As already mentioned, topology optimization is only one part of structure optimization. If the topology of the structure is to remain basically unchanged, but the surfaces are to be optimized, the options available are shape optimization for volume components and topography optimization for shell structures. Here, using a mesh morphing algorithm, the surface nodes are moved in such a way as to produce the stiffest possible surface or a surface with the lowest possible stress. Particularly stiff sheet metal components can be produced by optimally arranged stiffeners and beads.

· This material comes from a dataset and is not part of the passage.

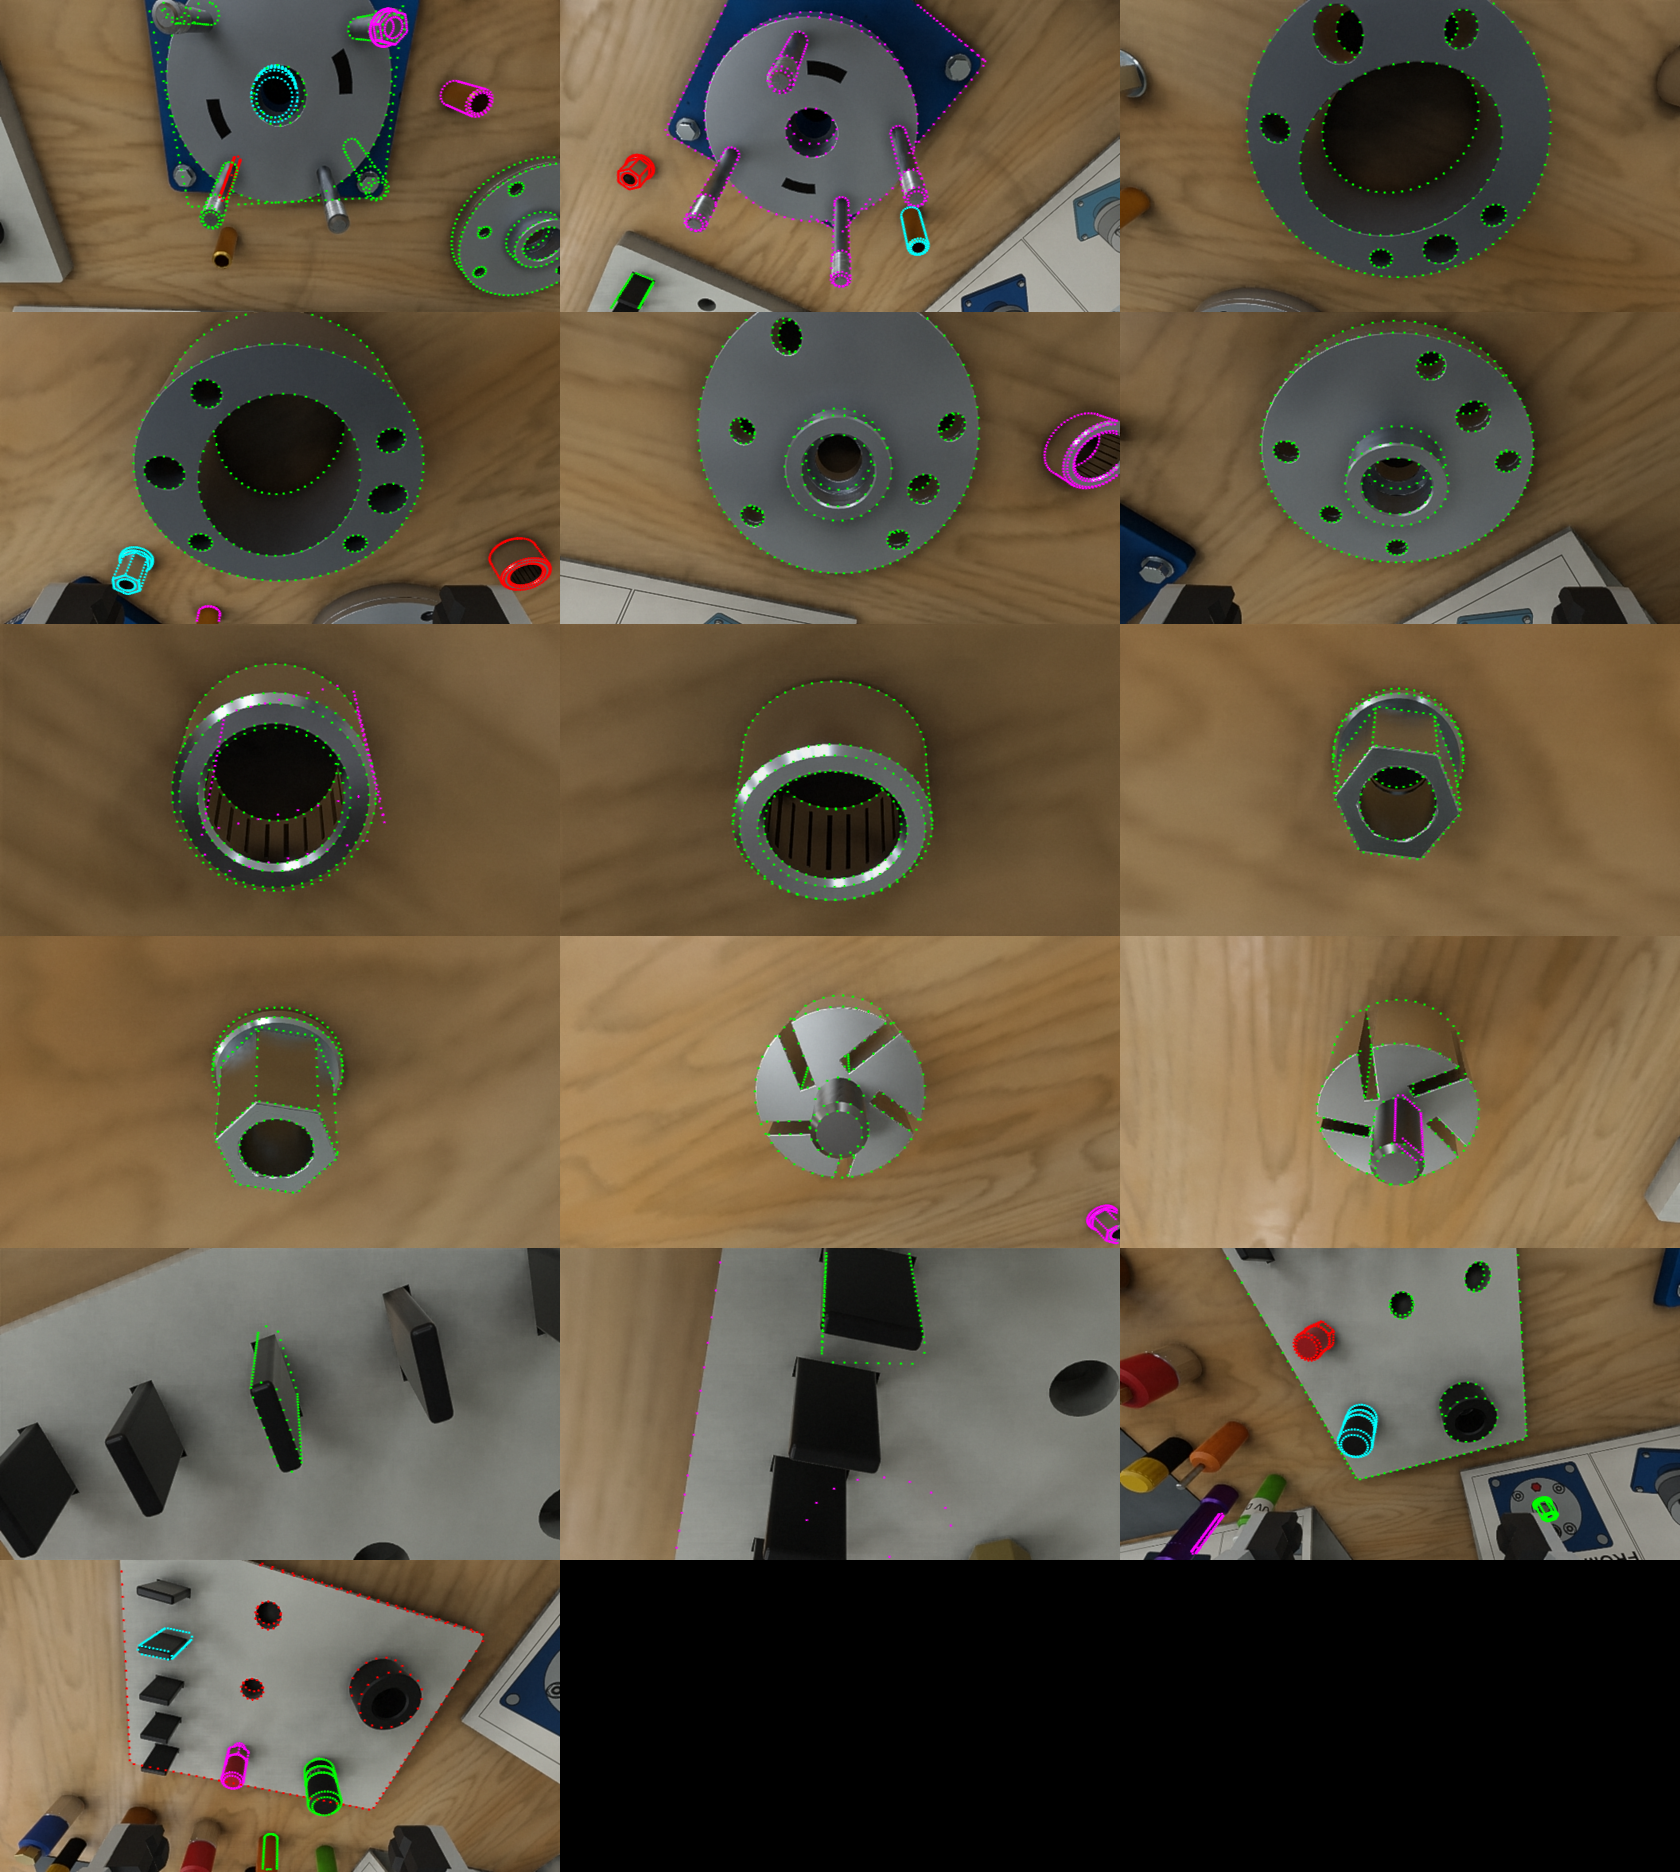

If the outer appearance of a component should not be fundamentally changed, it is possible to provide an internal lattice structure instead of solid material. Various lattice patterns can be selected. The diameters of the lattice members are adapted to the load situation. In the area of the load paths, thicker members are provided. These structures can then only be manufactured additively, which brings us to the next step in the product development process.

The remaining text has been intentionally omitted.